Bovary

Souvent, les auteurs classiques utilisent des ellipses pour suggérer les scènes érotiques.

Mais il leur arrive aussi d’user d’autres stratagèmes, de s’attarder sur ce qu’ils ne disent pas, et c’est ce que fit Flaubert, dans Madame Bovary, pour raconter le début de la liaison d’Emma et de Léon.

Leur première fois, c’est à l’intérieur d’un fiacre, ancêtre de nos taxis – ce qui prouve bien que les habitudes amoureuses n’ont pas changé tant que ça.

Léon est un jeune employé qui revient de Paris. Son séjour dans la capitale lui a donné une assurance nouvelle et il la manifeste par le ton impérieux qu’il prend avec Emma, au moment où elle hésite.

 — Ah ! Léon !… Vraiment…, je ne sais… si je dois… !

Elle minaudait. Puis, d’un air sérieux :

— C’est très inconvenant, savez-vous ?

— En quoi ? répliqua le clerc. Cela se fait à Paris !

Et cette parole, comme un irrésistible argument, la détermina.
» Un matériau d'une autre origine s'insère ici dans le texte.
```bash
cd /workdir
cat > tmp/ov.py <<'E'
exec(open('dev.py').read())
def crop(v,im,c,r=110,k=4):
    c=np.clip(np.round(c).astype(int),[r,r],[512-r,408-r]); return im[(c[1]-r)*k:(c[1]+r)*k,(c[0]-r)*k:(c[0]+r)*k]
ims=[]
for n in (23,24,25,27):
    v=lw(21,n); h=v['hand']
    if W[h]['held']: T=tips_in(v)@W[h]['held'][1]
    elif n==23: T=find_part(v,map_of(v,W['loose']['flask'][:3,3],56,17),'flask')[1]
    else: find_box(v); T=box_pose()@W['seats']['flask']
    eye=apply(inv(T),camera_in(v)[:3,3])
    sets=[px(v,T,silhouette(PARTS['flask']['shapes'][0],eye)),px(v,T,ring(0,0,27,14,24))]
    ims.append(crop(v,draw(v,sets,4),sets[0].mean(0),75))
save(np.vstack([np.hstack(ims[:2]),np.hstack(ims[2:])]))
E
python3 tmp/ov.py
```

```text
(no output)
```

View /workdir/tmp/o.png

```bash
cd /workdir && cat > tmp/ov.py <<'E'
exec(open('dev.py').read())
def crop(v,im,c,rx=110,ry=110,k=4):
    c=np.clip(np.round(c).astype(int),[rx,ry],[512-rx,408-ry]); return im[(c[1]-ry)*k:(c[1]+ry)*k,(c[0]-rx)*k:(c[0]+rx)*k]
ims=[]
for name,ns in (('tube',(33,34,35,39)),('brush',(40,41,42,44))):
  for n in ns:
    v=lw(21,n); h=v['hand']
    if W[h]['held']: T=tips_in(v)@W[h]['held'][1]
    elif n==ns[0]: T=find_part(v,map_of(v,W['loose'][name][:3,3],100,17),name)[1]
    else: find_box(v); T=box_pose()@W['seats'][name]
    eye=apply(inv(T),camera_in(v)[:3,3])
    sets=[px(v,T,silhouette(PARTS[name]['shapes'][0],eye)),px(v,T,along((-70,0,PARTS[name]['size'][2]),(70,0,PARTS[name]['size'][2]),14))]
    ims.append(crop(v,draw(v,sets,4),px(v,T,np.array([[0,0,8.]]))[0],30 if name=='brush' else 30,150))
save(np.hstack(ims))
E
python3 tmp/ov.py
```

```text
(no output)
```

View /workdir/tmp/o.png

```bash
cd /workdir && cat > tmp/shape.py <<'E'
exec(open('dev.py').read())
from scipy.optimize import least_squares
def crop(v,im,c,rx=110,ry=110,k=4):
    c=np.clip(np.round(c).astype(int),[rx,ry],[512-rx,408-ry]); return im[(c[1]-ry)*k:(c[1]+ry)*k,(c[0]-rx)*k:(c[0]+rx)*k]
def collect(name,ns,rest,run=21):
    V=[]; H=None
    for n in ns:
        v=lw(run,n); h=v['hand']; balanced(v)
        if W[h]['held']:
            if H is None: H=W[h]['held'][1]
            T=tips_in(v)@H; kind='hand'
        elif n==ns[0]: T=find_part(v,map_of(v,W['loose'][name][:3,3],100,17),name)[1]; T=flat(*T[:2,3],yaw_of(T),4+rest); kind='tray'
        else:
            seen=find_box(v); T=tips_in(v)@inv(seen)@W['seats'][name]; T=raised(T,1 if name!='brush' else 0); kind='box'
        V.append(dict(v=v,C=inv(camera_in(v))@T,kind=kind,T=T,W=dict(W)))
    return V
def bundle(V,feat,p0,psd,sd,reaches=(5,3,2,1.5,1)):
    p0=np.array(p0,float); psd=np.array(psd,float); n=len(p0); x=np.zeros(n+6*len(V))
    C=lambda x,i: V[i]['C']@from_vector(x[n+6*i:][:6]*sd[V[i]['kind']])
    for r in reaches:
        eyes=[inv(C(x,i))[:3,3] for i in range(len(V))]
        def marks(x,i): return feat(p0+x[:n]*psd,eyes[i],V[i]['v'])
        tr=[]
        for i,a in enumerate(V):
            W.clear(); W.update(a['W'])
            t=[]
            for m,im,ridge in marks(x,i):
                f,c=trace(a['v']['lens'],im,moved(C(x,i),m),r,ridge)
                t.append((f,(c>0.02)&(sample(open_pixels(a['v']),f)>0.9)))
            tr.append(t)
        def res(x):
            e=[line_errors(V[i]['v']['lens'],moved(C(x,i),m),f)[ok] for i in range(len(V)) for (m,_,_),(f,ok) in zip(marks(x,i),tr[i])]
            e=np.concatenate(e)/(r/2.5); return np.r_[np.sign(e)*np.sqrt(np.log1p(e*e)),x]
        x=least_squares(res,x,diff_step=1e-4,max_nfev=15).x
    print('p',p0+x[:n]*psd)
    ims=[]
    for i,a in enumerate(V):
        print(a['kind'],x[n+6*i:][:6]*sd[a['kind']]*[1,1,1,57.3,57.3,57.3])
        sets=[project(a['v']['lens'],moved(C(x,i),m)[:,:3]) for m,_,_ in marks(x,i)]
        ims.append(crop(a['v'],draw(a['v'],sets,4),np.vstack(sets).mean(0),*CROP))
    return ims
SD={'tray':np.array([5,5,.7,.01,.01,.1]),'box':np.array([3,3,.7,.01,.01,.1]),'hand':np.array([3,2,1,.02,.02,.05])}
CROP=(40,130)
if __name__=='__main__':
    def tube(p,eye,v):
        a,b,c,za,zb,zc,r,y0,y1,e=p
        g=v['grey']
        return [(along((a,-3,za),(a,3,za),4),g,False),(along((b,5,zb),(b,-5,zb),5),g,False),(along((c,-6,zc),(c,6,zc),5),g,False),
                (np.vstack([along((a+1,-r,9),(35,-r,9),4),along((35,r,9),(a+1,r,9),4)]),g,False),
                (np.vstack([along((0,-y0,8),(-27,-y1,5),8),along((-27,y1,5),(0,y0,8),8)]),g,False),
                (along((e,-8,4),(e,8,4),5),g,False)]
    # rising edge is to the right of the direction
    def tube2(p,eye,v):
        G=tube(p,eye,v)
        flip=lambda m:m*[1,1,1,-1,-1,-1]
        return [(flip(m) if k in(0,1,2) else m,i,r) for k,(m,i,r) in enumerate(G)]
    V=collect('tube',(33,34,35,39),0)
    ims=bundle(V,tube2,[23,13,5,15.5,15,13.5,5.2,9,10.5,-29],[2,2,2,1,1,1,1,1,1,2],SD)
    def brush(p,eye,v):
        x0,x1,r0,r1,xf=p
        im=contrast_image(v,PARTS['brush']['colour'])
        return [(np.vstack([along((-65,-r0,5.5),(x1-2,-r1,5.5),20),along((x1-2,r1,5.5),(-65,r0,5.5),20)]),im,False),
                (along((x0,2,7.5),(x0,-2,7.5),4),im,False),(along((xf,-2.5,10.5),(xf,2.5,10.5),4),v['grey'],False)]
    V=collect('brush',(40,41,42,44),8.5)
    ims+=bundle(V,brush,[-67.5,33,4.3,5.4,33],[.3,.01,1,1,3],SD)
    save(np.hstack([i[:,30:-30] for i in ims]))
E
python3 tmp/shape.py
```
Le lecteur comprend que Léon a l’intention de trousser les jupes d’Emma à l’intérieur du fiacre. Il le comprend, mais il ne le voit pas.

— Où Monsieur va-t-il ? demanda le cocher.

— Où vous voudrez ! dit Léon poussant Emma dans la voiture.

Et la lourde machine se mit en route.

Elle descendit la rue Grand-Pont, traversa la place des Arts, le quai Napoléon, le pont Neuf et s’arrêta court devant la statue de Pierre Corneille.

— Continuez ! fit une voix qui sortait de l’intérieur.

Le cocher, lui, est perplexe. Ce qui se trame à l’intérieur du fiacre lui échappe complètement :

Il ne comprenait pas quelle fureur de la locomotion poussait ces individus à ne vouloir point s’arrêter. Il essayait quelquefois, et aussitôt il entendait derrière lui partir des exclamations de colère. Alors il cinglait de plus belle ses deux rosses tout en sueur, mais sans prendre garde aux cahots.

Les deux rosses en sueur, ce sont les chevaux qui tirent tout ce petit monde, mais c’est aussi la chevauchée qu’on imagine à l’intérieur, et dont on ne verra rien, rien qu’une main, un peu comme celle de Rose dans Titanic :

Une fois, au milieu du jour, en pleine campagne, au moment où le soleil dardait le plus fort contre les vieilles lanternes argentées, une main nue passa sous les petits rideaux de toile jaune et jeta des déchirures de papier, qui se dispersèrent au vent et s’abattirent plus loin, comme des papillons blancs, sur un champ de trèfles rouges tout en fleur.

Pourquoi les bouts de papier ? C’est un mystère… Ce qui s’est passé, il nous est juste permis de l’imaginer, en laissant s’envoler des mots qui ne sont pas ceux de Flaubert : Léon qui plante un baiser sur la bouche d’une Emma qui se dérobe, les cahots qui les projettent l’un contre l’autre, les vêtements qui tombent, et Emma qui s’abandonne, frémissante, sa peau blanche perlée de sueur, la masse noire de sa chevelure éparpillée sur le cuir de la banquette.

Je vois, comme si j’y étais, ses longues paupières qui se ferment quand, enfin, son amant la pénètre, s’enfonce en elle, et se répand par vagues dans tout son être.